Scientists are coming to understand that the reason many herbivores eat what they eat is due to subtle chemical differences in the plants. Isle Royale offers a unique environment in which to study herbivory.
“Most people study a herbivore’s decision of what to eat when there are no predators involved,” Vucetich said. “They’ve got all day to figure out which plant they want. But when exposed to a predator, they still have a choice of which plant to eat, but the calculus of the decision is more complex.”
And what individual moose elect to eat may have a profound impact on their population as a whole. Lacking predators, the growing moose population has ravaged much of the available forage on the island, and that has consequences.
“We expect there might be a slowing down of moose population growth next year, at least at the west end of the island,” said Sarah Hoy, assistant research professor. “The moose have severely damaged much of the vegetation they rely on during winter on the western end of the island. And it was such a deep-snow winter, it’ll have been more difficult for them to get around and find food.”
According to the report, moose browsing is one factor relating to a decline in the number of mature fir trees. In 1988, 473 mature balsam fir trees were tagged on the western end of the island. Only 28 (6%) of those tagged trees remained in 2018.
Watershield, a floating-leafed aquatic plant, has also experienced decline as the moose population grew. In the late 2000s, watershield covered as much as 90% of the water surface in ponds on the eastern side of the island. By 2018, it was not readily found in aquatic areas.
Next Steps
Reintroducing a thriving wolf population to Isle Royale also has an effect on the island’s other residents, which include beavers and foxes. Wolves eat beavers as well as moose, and so the beaver population, which has been booming since 2012, may eventually decline to levels of a decade ago, about 20% of current numbers. Foxes, which are scavengers, will likely benefit from the return of the island’s apex predator.

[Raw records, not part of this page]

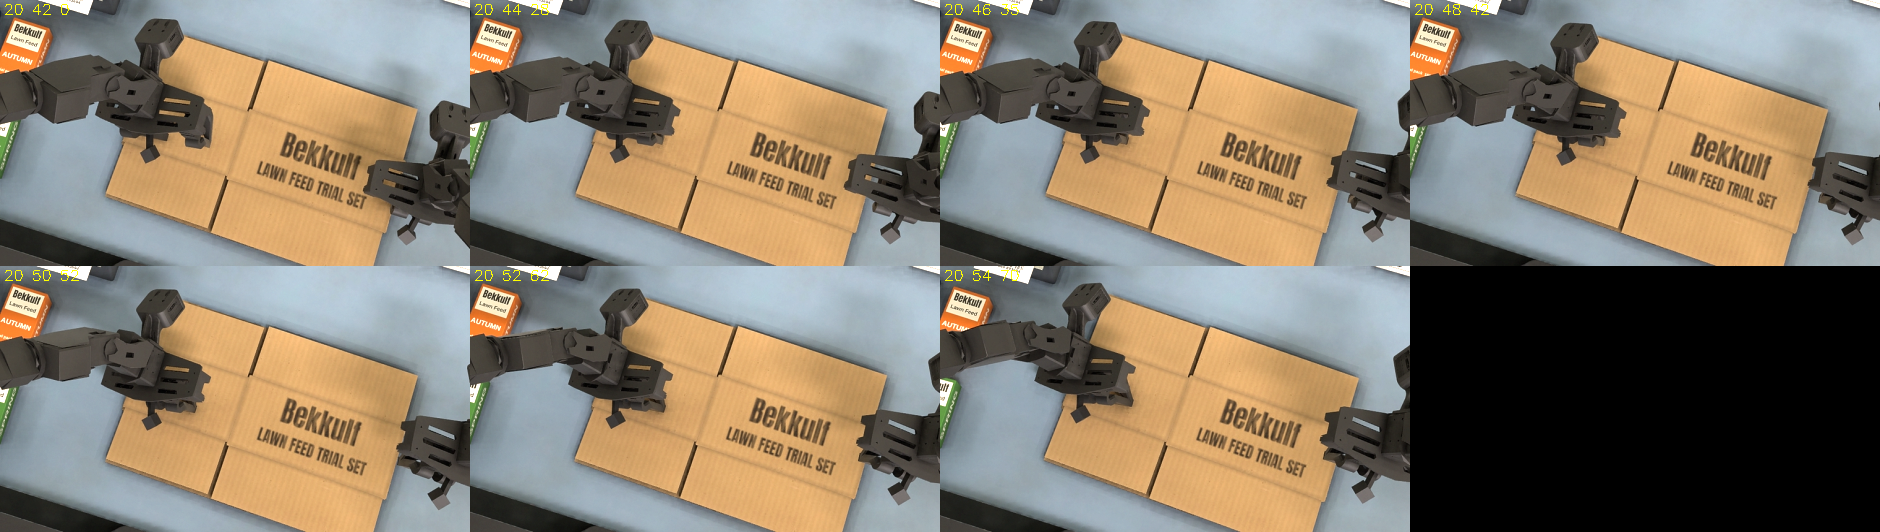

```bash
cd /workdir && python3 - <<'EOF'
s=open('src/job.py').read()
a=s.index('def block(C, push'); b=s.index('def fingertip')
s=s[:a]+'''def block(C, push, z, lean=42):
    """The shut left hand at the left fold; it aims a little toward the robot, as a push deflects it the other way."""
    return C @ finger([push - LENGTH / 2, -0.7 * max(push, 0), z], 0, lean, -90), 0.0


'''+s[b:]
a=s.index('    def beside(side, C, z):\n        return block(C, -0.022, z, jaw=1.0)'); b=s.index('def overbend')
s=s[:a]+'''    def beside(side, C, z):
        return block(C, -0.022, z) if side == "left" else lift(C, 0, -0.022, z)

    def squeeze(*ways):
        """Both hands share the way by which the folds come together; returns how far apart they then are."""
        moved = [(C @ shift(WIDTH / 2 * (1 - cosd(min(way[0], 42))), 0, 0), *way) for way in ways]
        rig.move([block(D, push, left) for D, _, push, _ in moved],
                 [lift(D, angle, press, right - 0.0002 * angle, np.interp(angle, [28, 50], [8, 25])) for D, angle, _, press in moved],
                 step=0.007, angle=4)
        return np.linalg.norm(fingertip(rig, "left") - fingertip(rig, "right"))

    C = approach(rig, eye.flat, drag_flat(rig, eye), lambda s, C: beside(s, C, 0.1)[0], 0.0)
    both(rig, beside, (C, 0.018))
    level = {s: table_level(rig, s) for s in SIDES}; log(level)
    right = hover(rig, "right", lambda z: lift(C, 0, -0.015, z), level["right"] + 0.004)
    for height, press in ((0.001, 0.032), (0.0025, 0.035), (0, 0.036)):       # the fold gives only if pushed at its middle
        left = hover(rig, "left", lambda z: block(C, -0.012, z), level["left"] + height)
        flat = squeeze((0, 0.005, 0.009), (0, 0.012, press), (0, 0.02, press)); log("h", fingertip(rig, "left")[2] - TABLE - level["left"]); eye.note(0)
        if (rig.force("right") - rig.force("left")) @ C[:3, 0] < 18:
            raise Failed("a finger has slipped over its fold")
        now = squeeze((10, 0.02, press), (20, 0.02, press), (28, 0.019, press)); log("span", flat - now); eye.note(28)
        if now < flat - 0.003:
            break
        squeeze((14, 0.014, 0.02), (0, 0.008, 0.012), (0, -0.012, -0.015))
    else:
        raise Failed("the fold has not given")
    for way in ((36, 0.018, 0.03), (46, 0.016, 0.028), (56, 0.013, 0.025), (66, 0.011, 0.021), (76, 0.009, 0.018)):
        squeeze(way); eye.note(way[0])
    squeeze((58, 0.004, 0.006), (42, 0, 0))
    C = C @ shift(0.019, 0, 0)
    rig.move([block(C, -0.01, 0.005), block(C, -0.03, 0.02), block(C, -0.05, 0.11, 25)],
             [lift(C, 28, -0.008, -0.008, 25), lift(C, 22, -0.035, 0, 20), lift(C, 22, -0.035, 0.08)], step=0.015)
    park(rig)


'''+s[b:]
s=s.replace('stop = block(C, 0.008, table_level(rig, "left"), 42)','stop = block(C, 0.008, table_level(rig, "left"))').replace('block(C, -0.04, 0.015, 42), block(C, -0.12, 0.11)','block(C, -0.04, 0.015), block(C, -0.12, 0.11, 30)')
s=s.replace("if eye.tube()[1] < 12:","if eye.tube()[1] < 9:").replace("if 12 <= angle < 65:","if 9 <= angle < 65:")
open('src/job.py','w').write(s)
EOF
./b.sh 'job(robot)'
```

Also of interest to the scientists is evidence of yet additional wolves who may have crossed the ice bridge and visited Isle Royale during the winter. Each winter, the Isle Royale wolf-moose project embeds a husband-wife team, Ky Koitzsch and Lisa Osborn, to observe the moose and wolves by skis, and they found evidence of the tracks of an unknown wolf on the island. Aerial survey suggested that perhaps three wolves crossed the ice and circumnavigated the island, but this may have been just a quick visit followed by a return home to the mainland.
Peterson, Hoy and Vucetich are headed back to the island in May to conduct summer research, along with six students who will showcase their progress on the project’s social media.
As usual, four to five dozen volunteers will head to the island for the annual Moosewatch Expedition to collect bones at locations where the collared wolves seem to have lingered long enough to presume they were feeding on a dead moose.
“When we’re there in the winter, we learn a tremendous amount about the moose population, but this summer we are hoping to learn a lot more detailed information about moose behavior and what they like to eat, depending on how tolerant the collared moose are of being watched,” Peterson said. “This summer should likewise prove valuable in determining the trajectory of both wolf and moose populations. This is definitely a notable year.”
Indeed, there is a sense of renewal in this year’s report. For the first time in 10 years, the researchers spotted fresh wolf tracks at Windigo.